The StoreEasy is highlighted by its dual-blade architecture which is based on HP’s ProLiant server technology. The blades are both always on and can load balance by assigning different volumes from the shared storage pool. When there’s any doubt as to which node is more available, the Windows interface gives admins the option to manually select a node or select the node with most availability. The nodes also fail over for each other of course. As shown in our video overview of the system, the fail over process occurs without manual intervention and is complete in a few seconds. Beyond the blades, everything in the back of the chassis is easy to swap from the redundant fan banks to the interconnect mezzanine cards and power supplies.

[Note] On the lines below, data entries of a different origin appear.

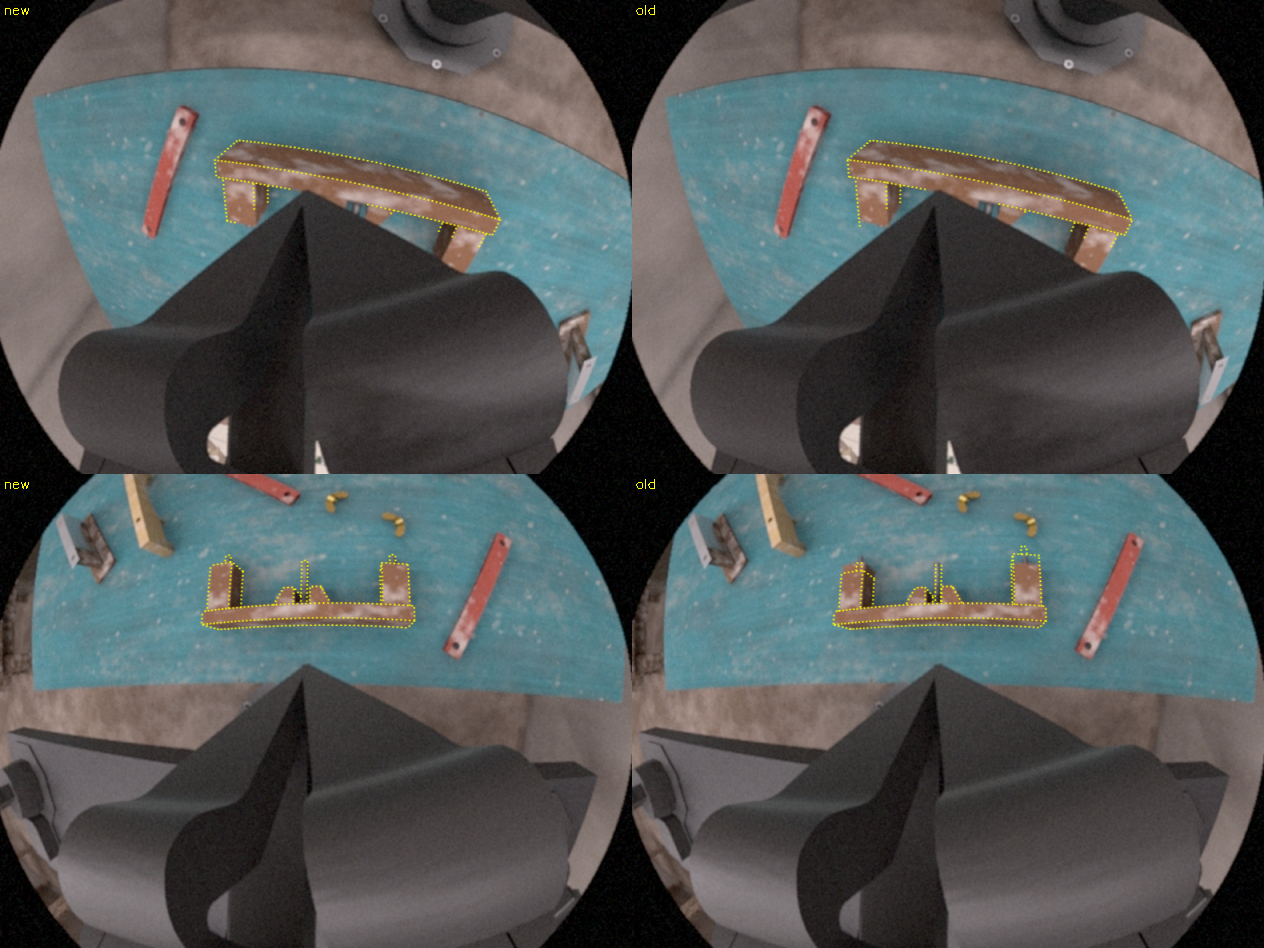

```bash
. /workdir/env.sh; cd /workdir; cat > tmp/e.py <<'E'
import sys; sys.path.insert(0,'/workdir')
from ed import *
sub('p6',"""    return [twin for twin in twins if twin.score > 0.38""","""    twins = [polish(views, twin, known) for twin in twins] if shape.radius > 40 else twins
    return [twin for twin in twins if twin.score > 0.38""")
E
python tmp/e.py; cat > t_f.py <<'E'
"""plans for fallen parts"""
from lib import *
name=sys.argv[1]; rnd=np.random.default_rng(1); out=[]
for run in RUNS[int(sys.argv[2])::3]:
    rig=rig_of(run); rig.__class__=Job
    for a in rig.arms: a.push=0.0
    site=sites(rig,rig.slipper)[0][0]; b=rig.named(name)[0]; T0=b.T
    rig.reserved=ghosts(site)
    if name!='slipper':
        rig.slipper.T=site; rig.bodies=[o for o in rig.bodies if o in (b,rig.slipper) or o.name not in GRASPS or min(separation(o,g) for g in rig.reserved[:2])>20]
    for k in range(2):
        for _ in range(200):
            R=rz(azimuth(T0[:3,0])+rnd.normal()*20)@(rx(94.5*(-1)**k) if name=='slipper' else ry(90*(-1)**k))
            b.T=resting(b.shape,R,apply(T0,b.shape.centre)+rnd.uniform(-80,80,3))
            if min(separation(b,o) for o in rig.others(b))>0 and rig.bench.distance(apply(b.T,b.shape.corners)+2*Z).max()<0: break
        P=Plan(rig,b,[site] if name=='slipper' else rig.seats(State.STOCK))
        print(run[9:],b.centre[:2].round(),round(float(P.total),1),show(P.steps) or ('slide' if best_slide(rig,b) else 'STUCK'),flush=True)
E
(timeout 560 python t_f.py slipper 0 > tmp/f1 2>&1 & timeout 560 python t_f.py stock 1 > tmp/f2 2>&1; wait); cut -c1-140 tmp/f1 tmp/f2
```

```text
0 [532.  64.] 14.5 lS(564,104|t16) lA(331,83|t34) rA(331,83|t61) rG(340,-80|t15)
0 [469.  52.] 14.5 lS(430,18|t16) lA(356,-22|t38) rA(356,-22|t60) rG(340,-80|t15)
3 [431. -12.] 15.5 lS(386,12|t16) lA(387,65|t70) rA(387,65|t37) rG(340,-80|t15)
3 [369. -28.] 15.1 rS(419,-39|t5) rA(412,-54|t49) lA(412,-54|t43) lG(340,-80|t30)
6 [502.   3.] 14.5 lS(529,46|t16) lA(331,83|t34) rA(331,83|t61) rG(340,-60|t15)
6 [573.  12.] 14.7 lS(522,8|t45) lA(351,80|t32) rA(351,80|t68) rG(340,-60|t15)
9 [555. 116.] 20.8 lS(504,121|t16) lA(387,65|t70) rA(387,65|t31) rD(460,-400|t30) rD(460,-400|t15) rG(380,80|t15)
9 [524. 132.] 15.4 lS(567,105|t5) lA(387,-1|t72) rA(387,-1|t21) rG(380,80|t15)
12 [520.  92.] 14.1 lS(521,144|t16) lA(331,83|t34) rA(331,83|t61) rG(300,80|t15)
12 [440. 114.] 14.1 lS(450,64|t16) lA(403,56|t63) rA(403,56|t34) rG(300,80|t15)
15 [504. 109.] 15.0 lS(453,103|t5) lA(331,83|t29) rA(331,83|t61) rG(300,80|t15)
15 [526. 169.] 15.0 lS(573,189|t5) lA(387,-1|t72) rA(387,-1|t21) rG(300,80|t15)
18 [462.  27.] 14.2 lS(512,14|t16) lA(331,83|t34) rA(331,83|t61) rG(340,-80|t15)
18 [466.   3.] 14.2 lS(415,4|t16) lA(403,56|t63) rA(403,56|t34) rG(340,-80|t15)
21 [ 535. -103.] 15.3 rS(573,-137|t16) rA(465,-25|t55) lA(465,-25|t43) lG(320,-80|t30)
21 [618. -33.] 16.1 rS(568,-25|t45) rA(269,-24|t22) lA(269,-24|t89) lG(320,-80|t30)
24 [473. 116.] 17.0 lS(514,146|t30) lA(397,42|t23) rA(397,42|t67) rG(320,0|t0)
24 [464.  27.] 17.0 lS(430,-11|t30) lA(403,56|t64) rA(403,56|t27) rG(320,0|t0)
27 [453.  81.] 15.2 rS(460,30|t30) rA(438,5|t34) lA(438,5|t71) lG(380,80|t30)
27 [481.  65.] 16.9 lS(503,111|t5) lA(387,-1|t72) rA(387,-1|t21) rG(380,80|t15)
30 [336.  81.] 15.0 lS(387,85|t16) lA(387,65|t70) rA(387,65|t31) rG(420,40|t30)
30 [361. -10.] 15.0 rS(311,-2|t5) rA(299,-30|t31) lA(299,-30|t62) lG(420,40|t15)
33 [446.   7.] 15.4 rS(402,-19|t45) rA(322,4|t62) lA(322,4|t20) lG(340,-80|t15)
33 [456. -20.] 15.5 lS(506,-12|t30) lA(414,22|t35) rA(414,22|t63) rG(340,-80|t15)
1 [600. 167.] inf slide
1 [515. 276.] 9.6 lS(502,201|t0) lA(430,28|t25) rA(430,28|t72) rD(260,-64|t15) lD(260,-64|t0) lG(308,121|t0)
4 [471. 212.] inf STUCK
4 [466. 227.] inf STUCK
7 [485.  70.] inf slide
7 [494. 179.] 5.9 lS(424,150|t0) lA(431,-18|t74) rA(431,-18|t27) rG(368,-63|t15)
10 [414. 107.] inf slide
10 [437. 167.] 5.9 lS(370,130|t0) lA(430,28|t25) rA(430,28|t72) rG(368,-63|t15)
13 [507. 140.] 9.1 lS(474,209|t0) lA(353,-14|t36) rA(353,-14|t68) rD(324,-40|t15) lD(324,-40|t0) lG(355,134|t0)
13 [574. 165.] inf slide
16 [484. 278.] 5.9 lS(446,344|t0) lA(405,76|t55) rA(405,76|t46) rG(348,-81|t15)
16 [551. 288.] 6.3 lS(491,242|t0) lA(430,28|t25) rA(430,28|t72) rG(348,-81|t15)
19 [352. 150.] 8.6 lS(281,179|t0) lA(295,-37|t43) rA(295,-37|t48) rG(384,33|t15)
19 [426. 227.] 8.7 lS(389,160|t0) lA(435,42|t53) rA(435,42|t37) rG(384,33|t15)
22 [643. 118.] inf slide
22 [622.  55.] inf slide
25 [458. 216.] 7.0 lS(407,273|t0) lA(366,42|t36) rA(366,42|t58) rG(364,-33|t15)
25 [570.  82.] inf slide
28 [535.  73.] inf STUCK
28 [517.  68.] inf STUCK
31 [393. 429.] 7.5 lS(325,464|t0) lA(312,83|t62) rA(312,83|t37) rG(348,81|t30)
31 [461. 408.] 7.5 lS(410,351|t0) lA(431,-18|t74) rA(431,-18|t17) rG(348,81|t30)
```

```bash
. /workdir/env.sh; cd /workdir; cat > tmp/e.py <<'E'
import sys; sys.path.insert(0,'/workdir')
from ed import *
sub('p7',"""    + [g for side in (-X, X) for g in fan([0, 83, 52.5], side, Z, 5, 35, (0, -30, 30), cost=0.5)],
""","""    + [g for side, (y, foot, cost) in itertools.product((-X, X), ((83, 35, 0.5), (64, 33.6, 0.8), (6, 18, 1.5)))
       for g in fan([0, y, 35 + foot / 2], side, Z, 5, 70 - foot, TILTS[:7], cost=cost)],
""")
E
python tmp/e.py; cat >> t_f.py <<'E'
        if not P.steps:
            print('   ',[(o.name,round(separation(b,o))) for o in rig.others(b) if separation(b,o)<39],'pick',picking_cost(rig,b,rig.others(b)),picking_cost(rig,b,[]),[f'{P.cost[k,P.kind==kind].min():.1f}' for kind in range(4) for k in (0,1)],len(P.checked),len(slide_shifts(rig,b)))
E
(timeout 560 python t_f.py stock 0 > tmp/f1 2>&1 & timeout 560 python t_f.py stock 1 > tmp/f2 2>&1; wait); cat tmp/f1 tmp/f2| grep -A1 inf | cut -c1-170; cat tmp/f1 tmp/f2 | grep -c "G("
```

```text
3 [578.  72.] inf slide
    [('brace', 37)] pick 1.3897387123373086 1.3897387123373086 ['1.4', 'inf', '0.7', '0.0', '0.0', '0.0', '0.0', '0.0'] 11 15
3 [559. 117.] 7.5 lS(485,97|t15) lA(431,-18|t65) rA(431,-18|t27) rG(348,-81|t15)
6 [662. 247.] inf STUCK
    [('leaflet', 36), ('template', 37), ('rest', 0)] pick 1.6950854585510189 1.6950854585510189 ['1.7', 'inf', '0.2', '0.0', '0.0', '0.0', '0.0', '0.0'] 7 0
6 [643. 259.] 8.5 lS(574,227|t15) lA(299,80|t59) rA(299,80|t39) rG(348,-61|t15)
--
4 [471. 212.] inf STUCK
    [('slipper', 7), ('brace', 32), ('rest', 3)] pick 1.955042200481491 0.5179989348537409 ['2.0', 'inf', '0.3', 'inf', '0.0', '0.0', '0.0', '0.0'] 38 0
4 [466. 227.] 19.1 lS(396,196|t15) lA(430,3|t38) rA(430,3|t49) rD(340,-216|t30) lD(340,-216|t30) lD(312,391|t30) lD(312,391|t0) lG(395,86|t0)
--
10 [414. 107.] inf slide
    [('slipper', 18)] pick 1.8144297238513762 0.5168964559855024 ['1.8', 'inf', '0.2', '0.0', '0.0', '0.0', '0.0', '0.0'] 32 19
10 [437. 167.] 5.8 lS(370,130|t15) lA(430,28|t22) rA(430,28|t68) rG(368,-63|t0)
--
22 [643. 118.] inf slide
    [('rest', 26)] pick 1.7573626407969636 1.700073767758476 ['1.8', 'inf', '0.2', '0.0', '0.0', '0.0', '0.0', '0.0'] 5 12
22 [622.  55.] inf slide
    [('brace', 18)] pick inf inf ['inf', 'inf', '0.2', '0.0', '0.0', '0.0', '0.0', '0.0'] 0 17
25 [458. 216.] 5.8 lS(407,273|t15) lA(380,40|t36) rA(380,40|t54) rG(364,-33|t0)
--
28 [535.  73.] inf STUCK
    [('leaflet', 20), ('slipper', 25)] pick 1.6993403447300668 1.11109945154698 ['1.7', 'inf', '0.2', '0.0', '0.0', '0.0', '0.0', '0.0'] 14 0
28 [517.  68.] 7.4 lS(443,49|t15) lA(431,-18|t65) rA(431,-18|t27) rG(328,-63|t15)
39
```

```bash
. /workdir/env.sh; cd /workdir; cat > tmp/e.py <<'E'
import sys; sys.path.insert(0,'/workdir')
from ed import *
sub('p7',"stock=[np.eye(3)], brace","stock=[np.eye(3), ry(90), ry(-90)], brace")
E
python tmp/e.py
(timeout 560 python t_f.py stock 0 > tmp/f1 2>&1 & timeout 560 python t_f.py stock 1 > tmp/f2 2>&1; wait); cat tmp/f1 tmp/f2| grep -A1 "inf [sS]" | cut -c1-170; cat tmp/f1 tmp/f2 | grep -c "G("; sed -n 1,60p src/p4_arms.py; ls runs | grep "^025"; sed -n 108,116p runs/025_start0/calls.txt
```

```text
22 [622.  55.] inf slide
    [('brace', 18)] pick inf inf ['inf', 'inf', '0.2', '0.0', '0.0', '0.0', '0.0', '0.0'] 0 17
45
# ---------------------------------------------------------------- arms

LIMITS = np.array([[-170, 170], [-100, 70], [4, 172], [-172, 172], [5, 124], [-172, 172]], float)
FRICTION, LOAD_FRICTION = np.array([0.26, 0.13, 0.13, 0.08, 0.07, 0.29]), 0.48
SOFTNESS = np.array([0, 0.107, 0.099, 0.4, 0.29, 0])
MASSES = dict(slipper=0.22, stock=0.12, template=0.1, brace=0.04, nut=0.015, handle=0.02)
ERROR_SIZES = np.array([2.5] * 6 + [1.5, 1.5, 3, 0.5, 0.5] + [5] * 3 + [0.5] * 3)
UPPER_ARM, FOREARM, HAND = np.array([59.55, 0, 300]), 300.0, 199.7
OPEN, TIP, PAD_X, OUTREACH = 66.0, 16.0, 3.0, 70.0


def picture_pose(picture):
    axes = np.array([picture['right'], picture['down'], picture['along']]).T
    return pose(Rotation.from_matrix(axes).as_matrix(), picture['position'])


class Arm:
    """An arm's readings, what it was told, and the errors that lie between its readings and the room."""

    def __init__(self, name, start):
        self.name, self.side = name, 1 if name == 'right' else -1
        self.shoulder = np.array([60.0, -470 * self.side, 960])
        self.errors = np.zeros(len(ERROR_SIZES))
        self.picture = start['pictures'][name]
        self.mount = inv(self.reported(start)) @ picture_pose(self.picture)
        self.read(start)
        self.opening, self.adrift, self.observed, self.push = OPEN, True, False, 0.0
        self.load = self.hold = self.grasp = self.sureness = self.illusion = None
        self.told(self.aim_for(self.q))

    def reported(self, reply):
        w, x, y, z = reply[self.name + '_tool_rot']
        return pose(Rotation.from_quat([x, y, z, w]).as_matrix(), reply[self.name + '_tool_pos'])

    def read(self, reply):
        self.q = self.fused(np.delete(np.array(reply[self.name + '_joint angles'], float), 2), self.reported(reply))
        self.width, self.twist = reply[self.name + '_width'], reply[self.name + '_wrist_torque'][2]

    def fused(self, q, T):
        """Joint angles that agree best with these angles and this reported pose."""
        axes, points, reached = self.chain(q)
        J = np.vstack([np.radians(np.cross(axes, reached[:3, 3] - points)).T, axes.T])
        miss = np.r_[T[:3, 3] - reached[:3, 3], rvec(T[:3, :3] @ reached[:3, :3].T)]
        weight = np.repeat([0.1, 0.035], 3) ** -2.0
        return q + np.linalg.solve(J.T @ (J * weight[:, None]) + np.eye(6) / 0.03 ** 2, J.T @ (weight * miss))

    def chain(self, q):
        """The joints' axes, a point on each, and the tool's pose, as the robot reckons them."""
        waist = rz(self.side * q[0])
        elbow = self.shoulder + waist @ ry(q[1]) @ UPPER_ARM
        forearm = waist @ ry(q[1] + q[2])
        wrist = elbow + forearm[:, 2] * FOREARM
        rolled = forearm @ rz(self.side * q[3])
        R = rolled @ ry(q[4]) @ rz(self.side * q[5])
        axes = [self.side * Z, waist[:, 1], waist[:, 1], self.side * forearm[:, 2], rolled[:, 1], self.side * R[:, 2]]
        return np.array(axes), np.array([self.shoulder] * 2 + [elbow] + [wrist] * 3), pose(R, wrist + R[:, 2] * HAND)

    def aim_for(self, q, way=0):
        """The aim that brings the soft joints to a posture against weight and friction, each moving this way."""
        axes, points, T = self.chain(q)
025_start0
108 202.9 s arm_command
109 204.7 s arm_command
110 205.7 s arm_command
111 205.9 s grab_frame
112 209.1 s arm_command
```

The StoreEasy 5530 can be configured with either LFF or SFF drives so the end user can make it more capacity or performance oriented. Our test model used 16 LFF 10K SAS hard drives, which offered strong performance configured in two RAID5 pools evenly split with 8 drives each. In raw sequential speed, we measured aggregate large-block 128K transfers of nearly 2.2GB/s read and 566MB/s write over SMB. Switching to iSCSI we measured 1.85GB/s read and 800MB/s write. Small-block 8K transfers measured 40,000-45,000 IOPS read and 8,000-8,300 IOPS write, with SMB offering the edge in speed. In our random transfer tests, the StoreEasy 5530 performed quite well with very balanced performance across both servers we tested it with, and it provided very predictable performance in throughput, average latency and peak response times. Unsurprisingly, SMB had the performance advantage in nearly every test.

Pros

  • Easy to service, modular design
  • HA feature-set with active/active load balancing
  • Highly-dense form-factor, packing reliable storage and compute in 3U
  • Familiar management leveraging Windows Server 2012

Cons

  •  No support for flash tiering or caching

Bottom Line

The HP StoreEasy 5530 is a 3U NAS with dual-blades that provides active-active configuration for HA, load-balancing and non-disruptive upgrades and is a great fit for SMB and midmarket organizations that have a Windows environment. The 5530 is easy to configure and manage and can scale-up to support data growth requirements.